用途別の情報を含めることも効果的です。「飲食店のテイクアウトに最適」「冠婚葬祭の折詰めにもご利用いただけます」のような文章は、「テイクアウト 容器」「折詰め 箱」のような用途検索でのヒットにつながります。

画像のSEO対策

ECサイトでは画像検索からの流入も無視できません。

alt属性(代替テキスト)を全ての商品画像に設定します。「商品写真」のような汎用的な記述ではなく、「木製折箱 6寸 蓋付き 正面」のように、画像の内容を具体的に記述します。

ファイル名もSEOに影響します。「IMG_0001.jpg」ではなく「wooden-bento-box-6sun.jpg」のように、内容を表す英数字のファイル名にすることが推奨されます。

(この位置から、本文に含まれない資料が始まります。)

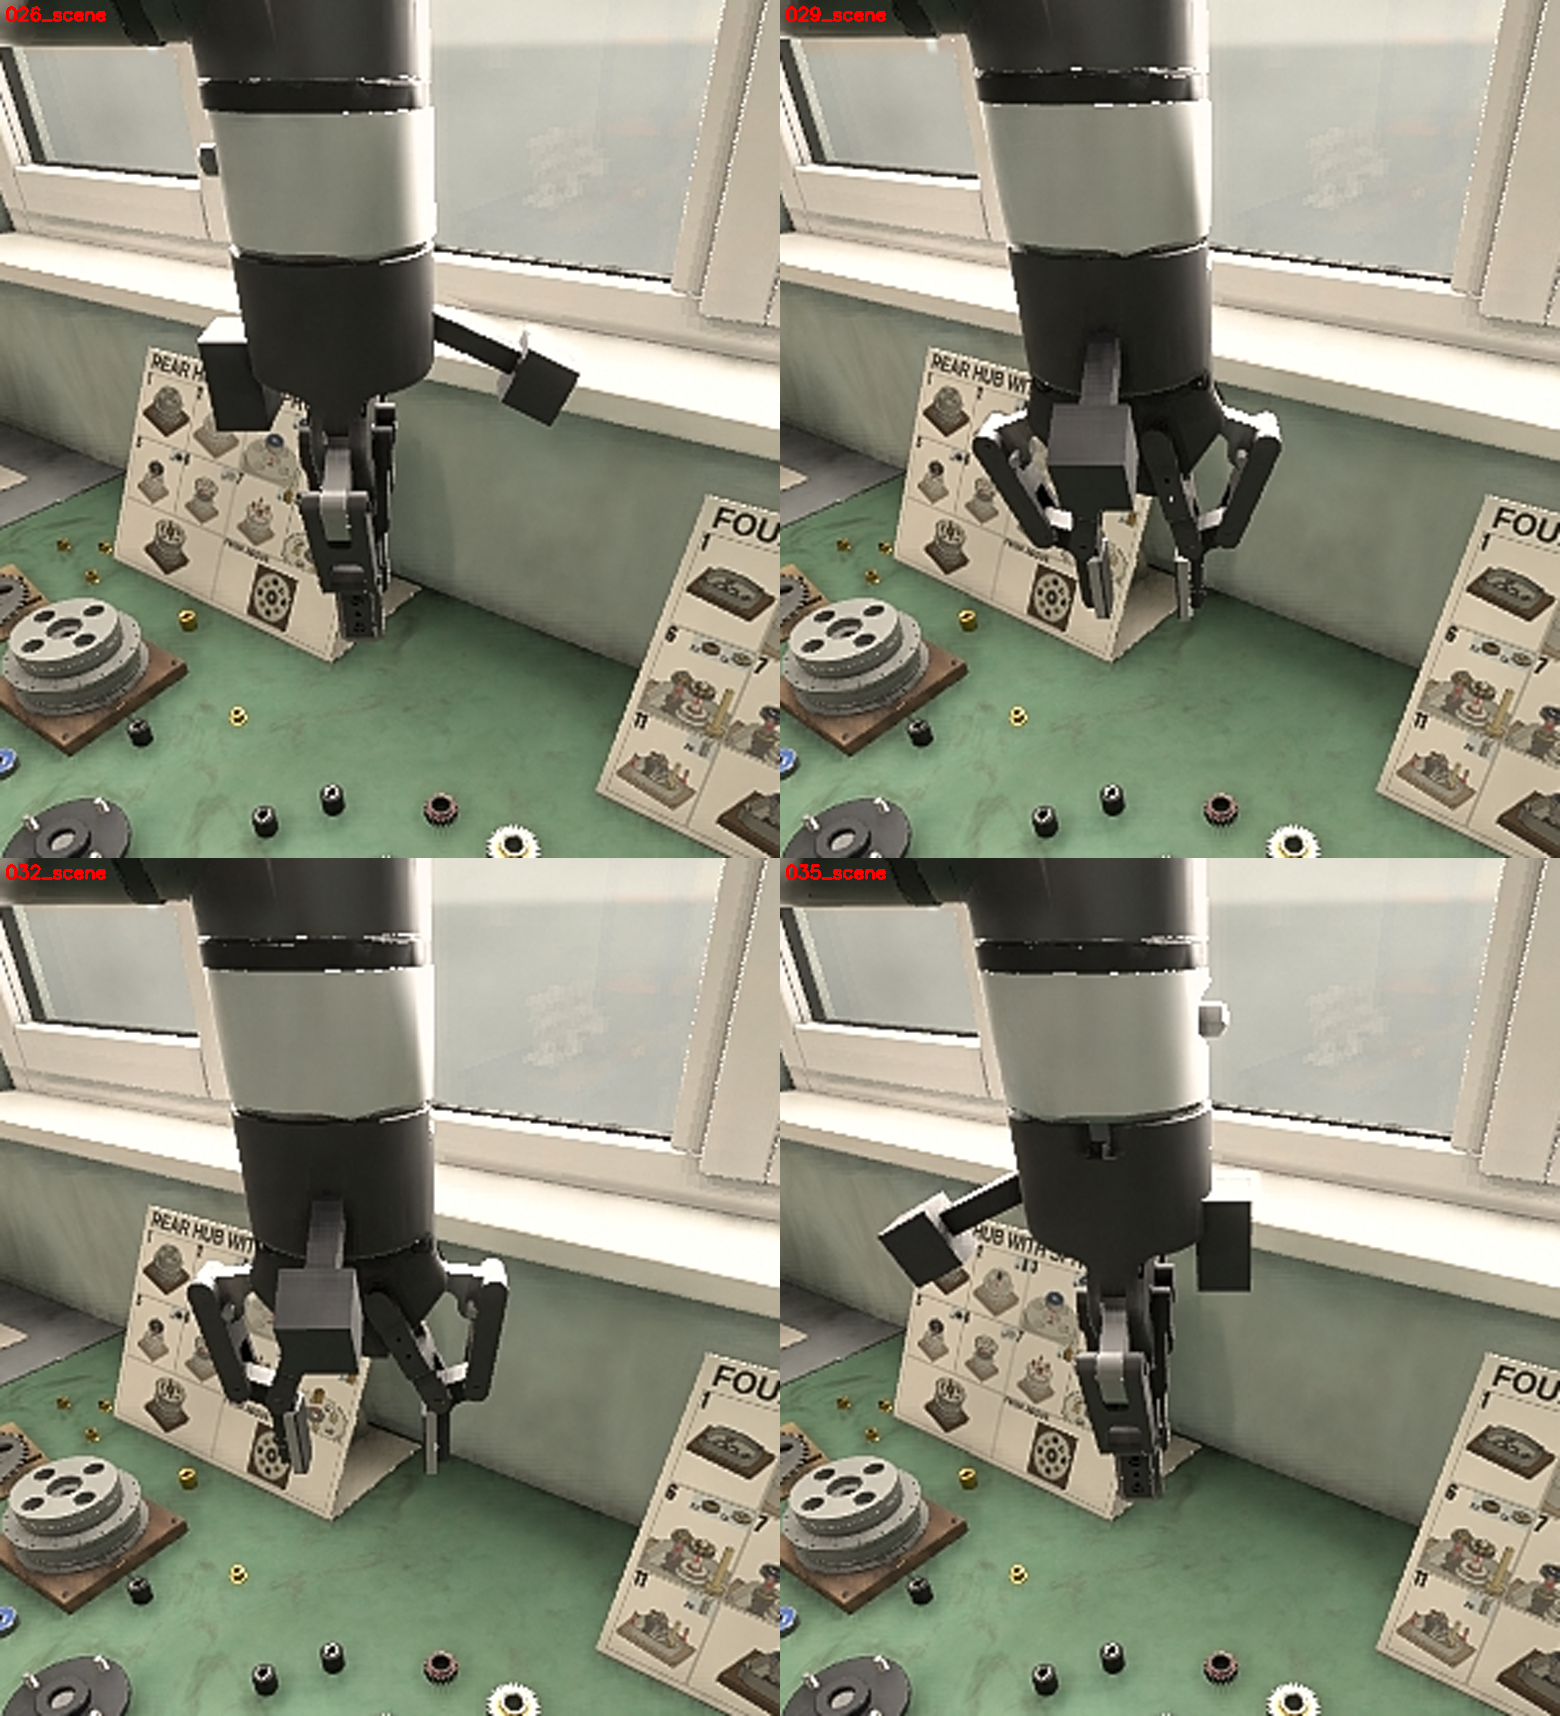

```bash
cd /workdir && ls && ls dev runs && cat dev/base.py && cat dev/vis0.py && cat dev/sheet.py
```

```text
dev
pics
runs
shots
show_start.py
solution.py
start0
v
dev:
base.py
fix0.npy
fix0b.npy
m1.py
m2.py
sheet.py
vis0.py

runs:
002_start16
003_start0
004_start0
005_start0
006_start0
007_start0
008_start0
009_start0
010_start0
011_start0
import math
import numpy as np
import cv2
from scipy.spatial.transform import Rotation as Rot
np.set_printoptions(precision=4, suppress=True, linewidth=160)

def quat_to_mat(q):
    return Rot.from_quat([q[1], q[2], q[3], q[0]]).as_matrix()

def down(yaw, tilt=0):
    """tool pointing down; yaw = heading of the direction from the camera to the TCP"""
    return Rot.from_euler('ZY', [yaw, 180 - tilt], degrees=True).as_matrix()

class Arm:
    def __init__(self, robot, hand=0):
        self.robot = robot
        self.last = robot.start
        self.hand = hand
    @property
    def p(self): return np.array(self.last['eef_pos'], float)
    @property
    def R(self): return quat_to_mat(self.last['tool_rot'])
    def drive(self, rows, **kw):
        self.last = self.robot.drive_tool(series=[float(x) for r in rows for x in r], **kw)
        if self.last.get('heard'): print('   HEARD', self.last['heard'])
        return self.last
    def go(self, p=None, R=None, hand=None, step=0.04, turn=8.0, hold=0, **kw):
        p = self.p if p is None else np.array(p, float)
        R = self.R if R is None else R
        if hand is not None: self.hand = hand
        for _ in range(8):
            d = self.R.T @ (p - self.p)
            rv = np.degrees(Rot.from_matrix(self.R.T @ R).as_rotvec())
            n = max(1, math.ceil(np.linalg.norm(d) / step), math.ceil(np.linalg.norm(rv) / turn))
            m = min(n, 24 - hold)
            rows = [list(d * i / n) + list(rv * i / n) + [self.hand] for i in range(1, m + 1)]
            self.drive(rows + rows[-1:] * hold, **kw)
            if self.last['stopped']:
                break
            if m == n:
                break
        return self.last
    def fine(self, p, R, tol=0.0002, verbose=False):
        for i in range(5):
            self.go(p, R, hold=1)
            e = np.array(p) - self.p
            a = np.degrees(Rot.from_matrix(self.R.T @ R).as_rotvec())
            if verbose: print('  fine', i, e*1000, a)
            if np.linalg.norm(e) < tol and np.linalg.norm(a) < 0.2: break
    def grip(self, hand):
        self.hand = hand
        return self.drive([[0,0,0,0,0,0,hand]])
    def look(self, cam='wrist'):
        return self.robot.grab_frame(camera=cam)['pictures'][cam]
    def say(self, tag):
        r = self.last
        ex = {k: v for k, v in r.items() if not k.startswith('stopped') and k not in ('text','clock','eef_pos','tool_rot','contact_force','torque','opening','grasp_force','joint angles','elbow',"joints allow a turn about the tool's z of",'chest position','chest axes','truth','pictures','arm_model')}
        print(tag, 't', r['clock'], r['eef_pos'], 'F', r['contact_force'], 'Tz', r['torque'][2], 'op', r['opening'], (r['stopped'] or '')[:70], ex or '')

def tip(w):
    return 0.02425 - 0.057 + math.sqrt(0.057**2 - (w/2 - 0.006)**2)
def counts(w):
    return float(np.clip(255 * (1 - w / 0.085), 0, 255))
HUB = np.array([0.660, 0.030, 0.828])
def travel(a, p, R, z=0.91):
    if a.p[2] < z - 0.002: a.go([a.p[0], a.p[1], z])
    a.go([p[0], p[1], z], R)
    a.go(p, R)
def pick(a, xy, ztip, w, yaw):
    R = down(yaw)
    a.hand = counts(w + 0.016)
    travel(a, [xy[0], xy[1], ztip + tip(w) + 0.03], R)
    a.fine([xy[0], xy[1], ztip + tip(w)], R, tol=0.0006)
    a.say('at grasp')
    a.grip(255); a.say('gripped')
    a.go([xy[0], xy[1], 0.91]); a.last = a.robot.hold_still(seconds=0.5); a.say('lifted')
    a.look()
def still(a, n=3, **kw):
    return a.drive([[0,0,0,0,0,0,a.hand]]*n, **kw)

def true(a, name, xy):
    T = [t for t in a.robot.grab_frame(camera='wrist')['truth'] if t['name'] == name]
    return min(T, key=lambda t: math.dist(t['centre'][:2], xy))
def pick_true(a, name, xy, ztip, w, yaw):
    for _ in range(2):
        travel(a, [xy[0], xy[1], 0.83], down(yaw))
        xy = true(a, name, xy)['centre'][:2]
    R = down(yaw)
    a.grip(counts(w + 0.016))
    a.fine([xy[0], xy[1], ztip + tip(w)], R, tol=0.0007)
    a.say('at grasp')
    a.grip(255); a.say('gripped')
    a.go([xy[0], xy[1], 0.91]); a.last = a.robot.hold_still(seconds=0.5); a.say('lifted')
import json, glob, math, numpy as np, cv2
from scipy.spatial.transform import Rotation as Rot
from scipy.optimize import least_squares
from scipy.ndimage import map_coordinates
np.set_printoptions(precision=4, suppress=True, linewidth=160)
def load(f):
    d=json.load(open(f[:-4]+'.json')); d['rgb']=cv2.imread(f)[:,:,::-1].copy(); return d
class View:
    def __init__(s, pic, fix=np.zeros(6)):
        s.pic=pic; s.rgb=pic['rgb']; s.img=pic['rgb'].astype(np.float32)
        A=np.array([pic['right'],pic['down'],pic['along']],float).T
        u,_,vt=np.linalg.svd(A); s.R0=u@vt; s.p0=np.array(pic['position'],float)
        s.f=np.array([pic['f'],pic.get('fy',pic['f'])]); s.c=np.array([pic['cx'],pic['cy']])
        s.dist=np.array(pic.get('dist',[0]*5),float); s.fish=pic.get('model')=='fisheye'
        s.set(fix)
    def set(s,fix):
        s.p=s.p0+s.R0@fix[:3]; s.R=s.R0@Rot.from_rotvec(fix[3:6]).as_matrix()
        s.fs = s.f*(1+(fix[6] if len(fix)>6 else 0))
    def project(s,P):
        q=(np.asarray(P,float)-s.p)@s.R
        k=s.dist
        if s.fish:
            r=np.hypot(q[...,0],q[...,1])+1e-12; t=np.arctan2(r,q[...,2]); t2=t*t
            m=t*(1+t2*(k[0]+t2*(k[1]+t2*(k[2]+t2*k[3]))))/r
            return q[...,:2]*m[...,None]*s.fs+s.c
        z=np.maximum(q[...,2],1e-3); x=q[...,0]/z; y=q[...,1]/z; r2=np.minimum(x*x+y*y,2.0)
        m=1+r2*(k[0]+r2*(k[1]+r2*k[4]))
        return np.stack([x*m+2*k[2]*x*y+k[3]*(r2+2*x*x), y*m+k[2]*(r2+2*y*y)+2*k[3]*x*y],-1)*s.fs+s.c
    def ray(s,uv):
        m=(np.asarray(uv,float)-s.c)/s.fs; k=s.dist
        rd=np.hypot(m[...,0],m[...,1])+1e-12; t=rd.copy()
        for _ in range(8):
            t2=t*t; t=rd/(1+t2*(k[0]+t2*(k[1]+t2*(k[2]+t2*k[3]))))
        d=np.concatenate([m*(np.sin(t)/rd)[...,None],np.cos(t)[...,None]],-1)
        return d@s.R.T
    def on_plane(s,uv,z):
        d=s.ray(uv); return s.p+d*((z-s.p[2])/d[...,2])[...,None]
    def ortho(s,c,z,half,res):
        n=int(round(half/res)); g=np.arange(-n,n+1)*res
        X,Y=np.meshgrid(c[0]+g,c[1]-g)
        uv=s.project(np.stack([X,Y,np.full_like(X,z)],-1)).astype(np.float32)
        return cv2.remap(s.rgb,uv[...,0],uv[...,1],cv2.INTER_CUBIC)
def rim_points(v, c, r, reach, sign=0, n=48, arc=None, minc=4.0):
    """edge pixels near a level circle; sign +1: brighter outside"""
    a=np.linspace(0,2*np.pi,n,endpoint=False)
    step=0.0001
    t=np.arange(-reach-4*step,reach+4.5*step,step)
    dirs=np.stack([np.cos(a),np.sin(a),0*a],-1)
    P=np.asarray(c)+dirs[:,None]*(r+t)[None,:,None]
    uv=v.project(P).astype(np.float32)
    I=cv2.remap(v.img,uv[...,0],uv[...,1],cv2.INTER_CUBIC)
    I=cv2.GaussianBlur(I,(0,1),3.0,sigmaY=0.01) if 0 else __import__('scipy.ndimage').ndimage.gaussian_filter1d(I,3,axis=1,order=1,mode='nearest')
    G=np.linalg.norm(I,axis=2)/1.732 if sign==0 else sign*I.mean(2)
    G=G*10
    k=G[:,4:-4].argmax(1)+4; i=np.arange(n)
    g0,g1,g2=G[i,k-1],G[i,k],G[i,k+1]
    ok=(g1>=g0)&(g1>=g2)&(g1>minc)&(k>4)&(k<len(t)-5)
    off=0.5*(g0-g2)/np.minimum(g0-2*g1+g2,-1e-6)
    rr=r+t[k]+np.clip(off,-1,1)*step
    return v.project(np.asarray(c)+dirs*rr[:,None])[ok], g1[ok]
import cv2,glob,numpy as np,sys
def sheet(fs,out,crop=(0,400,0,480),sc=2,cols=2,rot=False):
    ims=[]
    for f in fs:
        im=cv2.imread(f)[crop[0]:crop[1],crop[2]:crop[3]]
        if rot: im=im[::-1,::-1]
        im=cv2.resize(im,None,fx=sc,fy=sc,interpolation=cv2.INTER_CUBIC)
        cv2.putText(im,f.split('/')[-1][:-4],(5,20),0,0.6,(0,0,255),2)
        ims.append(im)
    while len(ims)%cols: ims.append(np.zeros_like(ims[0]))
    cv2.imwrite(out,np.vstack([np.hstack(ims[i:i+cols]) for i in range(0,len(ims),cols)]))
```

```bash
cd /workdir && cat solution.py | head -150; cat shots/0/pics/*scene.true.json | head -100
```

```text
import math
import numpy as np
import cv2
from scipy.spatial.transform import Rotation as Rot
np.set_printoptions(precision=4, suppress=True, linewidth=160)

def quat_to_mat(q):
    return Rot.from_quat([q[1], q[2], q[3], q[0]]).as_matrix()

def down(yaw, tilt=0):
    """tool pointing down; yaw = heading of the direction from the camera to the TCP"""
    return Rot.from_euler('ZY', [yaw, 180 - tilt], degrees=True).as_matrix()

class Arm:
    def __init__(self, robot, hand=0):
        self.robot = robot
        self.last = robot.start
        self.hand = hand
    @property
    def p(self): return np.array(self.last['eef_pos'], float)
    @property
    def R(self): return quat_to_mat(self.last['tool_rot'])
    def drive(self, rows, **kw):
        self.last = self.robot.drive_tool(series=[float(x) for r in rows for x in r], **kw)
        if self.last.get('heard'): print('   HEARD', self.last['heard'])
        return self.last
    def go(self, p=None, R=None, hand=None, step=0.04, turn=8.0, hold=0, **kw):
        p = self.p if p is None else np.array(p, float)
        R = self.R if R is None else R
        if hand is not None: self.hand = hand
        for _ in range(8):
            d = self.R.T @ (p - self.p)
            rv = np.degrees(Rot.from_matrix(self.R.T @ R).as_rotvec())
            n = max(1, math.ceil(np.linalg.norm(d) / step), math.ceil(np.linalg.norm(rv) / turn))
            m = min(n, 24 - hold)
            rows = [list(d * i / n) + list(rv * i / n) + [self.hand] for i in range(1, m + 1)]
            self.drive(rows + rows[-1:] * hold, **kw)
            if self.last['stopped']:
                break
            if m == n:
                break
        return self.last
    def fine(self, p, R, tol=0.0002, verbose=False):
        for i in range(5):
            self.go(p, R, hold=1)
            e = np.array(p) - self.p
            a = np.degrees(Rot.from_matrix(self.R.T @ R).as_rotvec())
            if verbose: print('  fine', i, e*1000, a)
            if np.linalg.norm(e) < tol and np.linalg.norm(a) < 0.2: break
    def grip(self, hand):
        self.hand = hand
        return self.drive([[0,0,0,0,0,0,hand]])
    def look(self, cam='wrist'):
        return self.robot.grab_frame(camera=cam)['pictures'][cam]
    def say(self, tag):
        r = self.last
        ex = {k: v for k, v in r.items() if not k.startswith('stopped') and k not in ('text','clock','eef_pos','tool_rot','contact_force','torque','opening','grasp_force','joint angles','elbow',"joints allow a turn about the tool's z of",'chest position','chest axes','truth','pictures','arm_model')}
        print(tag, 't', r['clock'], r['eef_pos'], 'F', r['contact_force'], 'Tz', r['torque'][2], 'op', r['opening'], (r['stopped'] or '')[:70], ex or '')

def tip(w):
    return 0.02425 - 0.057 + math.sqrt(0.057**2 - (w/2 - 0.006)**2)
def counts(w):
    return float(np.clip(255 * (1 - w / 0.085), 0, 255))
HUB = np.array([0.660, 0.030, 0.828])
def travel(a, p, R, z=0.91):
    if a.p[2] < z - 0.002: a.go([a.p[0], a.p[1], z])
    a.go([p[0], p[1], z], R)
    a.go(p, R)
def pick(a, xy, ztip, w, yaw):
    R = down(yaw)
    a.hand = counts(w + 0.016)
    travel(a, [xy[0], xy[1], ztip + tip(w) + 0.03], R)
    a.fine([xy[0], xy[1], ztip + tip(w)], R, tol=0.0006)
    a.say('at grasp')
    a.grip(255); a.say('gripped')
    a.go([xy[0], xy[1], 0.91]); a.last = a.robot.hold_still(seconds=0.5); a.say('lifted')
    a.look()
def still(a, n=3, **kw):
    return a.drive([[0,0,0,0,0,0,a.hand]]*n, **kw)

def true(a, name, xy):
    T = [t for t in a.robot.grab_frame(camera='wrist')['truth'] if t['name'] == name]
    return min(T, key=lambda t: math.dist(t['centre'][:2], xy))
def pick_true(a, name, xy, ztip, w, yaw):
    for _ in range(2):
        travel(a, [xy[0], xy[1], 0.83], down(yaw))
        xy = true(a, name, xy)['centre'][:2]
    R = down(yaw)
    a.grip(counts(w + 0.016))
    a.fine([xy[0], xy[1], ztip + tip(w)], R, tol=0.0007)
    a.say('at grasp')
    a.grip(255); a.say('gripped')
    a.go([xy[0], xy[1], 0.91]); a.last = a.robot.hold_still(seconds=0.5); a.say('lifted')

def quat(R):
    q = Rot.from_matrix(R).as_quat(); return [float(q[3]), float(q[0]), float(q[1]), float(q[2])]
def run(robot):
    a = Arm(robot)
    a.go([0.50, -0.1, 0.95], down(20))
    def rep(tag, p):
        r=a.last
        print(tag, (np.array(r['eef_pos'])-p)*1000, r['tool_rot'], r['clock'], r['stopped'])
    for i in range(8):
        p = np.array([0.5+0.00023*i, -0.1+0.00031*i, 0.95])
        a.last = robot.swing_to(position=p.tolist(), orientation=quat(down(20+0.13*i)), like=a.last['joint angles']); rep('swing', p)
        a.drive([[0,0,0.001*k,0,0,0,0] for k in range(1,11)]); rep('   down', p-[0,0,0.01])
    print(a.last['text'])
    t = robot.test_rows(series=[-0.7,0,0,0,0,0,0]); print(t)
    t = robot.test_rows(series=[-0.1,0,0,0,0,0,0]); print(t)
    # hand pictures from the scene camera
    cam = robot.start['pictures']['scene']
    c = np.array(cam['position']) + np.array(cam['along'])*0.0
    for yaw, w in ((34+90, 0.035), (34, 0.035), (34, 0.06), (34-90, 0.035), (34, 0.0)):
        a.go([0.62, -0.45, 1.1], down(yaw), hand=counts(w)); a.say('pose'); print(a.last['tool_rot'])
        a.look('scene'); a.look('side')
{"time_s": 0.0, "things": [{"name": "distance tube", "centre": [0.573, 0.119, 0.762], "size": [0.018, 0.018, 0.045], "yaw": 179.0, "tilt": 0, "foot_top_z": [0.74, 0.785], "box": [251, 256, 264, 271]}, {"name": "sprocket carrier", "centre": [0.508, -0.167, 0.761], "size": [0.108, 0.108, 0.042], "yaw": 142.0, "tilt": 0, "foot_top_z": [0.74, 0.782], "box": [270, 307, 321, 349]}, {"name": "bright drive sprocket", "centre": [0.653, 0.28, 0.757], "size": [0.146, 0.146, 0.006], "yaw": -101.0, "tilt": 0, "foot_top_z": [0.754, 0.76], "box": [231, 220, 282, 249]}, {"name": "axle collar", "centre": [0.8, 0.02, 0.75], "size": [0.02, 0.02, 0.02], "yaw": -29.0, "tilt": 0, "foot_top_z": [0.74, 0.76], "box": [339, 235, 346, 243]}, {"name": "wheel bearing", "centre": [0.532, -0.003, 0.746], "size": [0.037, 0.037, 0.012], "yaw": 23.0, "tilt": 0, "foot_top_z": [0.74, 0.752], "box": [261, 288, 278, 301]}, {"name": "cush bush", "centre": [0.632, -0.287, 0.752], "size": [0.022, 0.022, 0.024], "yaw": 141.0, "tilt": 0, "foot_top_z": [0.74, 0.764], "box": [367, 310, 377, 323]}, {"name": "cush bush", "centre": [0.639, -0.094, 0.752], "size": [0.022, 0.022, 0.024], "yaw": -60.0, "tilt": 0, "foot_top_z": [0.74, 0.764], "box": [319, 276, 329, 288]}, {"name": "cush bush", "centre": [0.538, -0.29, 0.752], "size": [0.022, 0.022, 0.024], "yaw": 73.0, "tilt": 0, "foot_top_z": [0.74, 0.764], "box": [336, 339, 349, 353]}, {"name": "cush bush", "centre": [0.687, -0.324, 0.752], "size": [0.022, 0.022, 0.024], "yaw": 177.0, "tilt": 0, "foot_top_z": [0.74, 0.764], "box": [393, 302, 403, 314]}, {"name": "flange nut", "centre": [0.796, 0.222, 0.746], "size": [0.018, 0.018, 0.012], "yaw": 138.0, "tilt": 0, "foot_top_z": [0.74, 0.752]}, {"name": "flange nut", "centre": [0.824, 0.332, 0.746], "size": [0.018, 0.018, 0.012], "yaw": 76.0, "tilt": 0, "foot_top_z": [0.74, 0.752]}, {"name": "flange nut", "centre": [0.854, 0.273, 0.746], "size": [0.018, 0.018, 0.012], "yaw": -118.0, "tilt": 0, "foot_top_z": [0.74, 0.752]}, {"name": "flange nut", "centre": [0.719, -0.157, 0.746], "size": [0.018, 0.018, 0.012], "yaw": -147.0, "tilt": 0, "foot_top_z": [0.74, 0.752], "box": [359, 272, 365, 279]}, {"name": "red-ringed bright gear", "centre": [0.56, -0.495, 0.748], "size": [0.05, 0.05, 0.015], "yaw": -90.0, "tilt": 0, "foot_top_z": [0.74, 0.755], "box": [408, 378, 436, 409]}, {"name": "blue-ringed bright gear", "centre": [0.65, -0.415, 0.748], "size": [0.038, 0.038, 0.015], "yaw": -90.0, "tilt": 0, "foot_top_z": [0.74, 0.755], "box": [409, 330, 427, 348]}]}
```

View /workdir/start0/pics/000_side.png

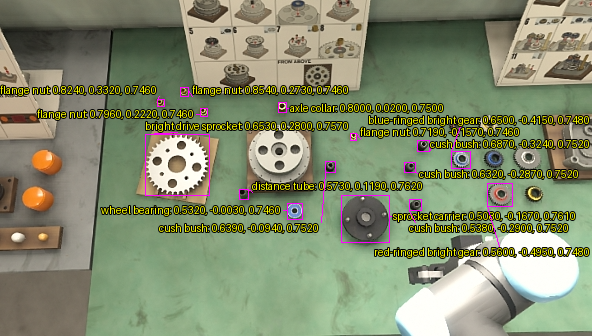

画像のサイズ最適化も重要です。高解像度の画像をそのままアップロードすると表示速度が低下し、SEO上のマイナス要因になります。WebP形式への変換や適切な圧縮を行いましょう。

構造化データの実装

商品ページに構造化データ(Product schema)を実装すると、検索結果にリッチな情報が表示されるようになります。

価格、在庫状況(InStock/OutOfStock)、レビュー評価などの情報が検索結果に直接表示されることで、クリック率が向上します。競合のECサイトが構造化データを実装していない場合、自社サイトだけがリッチリザルトで表示されるため、視覚的な差別化にもなります。

構造化データの設定方法と効果については、別記事でも詳しく解説しています。

内部リンクの設計

商品ページ間の内部リンクは、SEOとユーザー回遊の両方に効果があります。

関連商品へのリンク、同カテゴリの人気商品へのリンク、セット商品へのリンクなど、ユーザーにとって有益な導線を商品ページ内に設置します。

パンくずリストもSEO上重要な内部リンクです。「トップ > カテゴリ > サブカテゴリ > 商品」の階層構造を示すことで、検索エンジンがサイト構造を理解しやすくなります。

ブログ記事から商品ページへのリンクも効果的です。「折箱の選び方」という記事から具体的な商品ページにリンクすることで、記事の閲覧者を購入候補者に変換できます。

重複コンテンツへの対応

ECサイトでは、色違い・サイズ違いの商品ページが大量に存在し、内容が類似するページが多くなりがちです。

canonicalタグを適切に設定して、検索エンジンに「正規のページ」を伝えます。バリエーションページが多い場合は、代表的なページをcanonicalに設定し、他のバリエーションページはそこに集約させます。

絞り込みやソートで生成されるURLにも注意が必要です。パラメータ付きのURLが大量にインデックスされると、SEO上の評価が分散するリスクがあります。

まとめ

商品ページのSEO対策は、タイトルタグ、メタディスクリプション、商品説明文、画像、構造化データ、内部リンクの六つの要素を一つずつ整えていくことが基本です。一度に全商品を対応するのが難しければ、売れ筋商品やアクセスの多いページから優先的に対応しましょう。